Financial Planning
Financial planning services involve the development of a comprehensive strategy to help individuals or businesses achieve their financial goals. Financial planners analyze a client's current financial situation, including income, expenses, assets, and liabilities, and develop a plan to help them achieve their short-term and long-term financial objectives.
Financial planning services can include a range of different areas, such as investment management, retirement planning, tax planning, estate planning, risk management, and insurance planning. A financial planner can provide guidance and recommendations in all of these areas to help clients optimize their financial situation and make informed decisions about their money.
Asset & fund management
Management of assets and funds involves the supervision of investments and the establishment and structuring of investment platforms, including blind pool funds, managed accounts, and advisory arrangements. Here is an overview of the different services provided in this area:
- Structuring and establishment of investment platforms: This involves the creation of investment vehicles such as funds, managed accounts, and advisory arrangements. The process includes the development of the legal and regulatory framework, documentation, and compliance procedures.
- Co-investment structuring: Co-investment allows investors to invest alongside a fund or investment manager in specific investments. This service involves the structuring of co-investment arrangements and negotiating the terms and conditions.
- Carried interest and compensation arrangements: Carried interest is a share of profits that fund managers receive as a performance fee. This service involves the negotiation and structuring of carried interest and other compensation arrangements.
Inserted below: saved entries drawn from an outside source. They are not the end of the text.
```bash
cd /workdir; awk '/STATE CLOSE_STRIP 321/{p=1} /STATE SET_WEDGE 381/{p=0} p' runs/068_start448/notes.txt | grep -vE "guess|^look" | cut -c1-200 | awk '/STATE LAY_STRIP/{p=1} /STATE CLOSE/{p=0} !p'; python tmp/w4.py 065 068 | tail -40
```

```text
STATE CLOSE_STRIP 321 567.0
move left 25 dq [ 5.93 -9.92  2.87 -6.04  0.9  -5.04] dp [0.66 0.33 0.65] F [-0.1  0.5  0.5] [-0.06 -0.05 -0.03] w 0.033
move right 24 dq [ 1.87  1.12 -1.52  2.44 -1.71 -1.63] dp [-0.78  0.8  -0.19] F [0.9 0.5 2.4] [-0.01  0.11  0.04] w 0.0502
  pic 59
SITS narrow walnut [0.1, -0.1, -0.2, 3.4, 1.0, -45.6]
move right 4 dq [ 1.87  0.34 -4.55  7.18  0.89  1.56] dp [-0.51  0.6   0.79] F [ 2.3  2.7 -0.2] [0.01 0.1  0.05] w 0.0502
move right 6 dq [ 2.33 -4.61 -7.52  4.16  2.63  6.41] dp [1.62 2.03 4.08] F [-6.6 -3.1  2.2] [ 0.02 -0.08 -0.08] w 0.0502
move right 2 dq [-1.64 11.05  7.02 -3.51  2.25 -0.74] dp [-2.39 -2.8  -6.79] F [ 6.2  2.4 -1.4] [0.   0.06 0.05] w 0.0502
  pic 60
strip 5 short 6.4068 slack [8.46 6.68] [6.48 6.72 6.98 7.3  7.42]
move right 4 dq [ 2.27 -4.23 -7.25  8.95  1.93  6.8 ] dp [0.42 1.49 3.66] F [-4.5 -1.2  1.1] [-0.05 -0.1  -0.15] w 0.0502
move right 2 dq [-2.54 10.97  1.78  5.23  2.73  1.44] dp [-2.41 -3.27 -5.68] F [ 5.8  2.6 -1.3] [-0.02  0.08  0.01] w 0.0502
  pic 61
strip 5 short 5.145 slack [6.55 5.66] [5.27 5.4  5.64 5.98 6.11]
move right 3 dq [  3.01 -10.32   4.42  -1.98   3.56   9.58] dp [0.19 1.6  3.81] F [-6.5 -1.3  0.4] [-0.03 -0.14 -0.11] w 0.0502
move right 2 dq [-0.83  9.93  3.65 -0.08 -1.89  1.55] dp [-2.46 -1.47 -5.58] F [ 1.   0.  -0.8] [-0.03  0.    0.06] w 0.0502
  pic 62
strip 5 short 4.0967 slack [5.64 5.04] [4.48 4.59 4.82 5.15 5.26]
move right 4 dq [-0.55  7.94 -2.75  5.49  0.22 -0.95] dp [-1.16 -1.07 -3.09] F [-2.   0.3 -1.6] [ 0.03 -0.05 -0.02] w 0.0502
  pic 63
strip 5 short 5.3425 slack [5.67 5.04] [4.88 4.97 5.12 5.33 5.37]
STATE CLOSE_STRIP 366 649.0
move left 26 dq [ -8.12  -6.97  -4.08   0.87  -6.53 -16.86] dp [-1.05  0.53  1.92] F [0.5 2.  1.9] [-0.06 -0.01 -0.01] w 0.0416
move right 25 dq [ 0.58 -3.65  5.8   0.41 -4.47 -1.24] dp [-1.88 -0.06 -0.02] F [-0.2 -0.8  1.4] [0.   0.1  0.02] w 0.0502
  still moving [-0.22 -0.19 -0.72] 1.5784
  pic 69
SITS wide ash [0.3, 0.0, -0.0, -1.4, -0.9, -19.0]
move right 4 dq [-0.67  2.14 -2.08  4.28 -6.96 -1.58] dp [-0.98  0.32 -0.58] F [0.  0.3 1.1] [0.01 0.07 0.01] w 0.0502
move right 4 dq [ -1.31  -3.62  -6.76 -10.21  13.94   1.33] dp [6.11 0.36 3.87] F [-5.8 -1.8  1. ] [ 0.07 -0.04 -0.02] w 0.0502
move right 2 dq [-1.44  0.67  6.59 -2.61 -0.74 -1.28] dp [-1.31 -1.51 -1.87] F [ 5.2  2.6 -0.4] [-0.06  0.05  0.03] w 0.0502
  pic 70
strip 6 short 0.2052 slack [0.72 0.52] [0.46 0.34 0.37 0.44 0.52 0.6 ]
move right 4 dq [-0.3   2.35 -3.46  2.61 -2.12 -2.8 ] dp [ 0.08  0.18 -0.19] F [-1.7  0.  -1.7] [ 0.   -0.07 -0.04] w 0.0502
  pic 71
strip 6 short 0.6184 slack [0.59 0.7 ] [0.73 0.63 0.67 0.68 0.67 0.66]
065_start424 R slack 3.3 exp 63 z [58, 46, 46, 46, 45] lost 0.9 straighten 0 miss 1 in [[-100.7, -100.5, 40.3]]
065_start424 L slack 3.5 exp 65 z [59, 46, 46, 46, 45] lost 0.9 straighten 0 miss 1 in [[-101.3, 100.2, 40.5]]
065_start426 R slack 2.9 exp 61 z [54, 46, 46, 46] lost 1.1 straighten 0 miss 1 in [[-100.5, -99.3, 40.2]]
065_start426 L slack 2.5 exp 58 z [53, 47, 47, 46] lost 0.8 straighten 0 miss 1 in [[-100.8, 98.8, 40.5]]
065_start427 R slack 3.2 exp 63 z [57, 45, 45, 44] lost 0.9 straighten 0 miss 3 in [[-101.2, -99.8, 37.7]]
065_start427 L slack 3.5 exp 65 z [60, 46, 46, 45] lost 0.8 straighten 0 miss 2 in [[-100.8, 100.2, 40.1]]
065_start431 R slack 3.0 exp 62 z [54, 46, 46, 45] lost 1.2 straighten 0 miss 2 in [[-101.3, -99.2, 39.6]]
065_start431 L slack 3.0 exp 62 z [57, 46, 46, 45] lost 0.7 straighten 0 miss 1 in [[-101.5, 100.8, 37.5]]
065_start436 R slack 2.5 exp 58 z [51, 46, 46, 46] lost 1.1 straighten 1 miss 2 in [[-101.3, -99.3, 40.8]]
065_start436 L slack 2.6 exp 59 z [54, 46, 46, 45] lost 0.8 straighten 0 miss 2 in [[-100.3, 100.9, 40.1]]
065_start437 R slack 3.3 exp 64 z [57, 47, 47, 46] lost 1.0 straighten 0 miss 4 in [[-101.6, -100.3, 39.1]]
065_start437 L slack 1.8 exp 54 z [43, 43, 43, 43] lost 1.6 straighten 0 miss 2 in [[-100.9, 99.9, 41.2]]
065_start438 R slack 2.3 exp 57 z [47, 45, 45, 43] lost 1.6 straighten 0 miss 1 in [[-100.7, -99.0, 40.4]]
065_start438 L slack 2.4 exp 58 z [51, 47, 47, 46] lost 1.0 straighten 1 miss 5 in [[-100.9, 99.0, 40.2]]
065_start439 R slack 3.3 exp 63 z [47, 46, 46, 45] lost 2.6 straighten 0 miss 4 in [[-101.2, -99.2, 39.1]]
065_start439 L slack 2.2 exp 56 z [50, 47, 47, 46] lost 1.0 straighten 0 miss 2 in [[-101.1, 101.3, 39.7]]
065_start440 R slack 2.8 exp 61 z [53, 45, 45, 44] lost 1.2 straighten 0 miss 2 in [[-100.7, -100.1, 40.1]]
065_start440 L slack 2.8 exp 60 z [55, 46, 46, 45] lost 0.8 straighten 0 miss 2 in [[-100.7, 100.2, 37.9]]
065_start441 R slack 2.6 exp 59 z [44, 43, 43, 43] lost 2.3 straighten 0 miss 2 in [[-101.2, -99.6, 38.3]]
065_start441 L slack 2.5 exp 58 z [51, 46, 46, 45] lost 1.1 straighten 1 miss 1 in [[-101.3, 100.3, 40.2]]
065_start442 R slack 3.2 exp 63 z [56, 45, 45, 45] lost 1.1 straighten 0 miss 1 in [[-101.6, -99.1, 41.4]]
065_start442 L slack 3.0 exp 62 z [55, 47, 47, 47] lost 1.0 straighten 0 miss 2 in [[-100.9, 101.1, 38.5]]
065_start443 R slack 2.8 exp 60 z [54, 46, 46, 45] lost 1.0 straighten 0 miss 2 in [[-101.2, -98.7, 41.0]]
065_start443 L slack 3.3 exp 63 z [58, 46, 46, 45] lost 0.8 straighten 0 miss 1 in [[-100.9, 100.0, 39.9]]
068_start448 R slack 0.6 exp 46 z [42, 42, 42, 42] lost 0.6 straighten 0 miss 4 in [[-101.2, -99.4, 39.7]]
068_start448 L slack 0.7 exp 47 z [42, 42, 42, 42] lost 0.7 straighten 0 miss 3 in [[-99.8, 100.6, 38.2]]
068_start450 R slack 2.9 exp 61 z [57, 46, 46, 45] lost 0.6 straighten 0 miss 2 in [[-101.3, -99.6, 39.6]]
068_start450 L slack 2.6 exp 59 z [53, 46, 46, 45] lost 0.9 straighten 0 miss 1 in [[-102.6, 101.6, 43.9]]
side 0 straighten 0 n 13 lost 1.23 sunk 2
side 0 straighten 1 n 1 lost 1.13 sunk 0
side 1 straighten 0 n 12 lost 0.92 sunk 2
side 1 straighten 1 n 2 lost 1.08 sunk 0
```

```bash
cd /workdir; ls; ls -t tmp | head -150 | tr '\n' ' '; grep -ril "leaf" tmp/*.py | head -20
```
- Fund-related disputes, extensions, and restructuring: This service involves the resolution of disputes related to fund management, as well as the extension or restructuring of funds in response to changing market conditions or investor needs.
- Governance-related issues, including key person events and manager removal: Financial experts can provide guidance on governance-related issues, including manager removal and other matters related to the management and operation of investment platforms
Personal Financial Planning
Personal financial planning involves creating a plan to manage your finances, including your income, expenses, savings, investments, and insurance needs. The goal of personal financial planning is to help individuals achieve their financial goals and live comfortable and financially secure life. Some of the key components of personal financial planning include:
- Budgeting: - Creating a budget is an important part of personal financial planning. This involves tracking your income and expenses to ensure that you are living within your means and saving enough money to meet your financial goals.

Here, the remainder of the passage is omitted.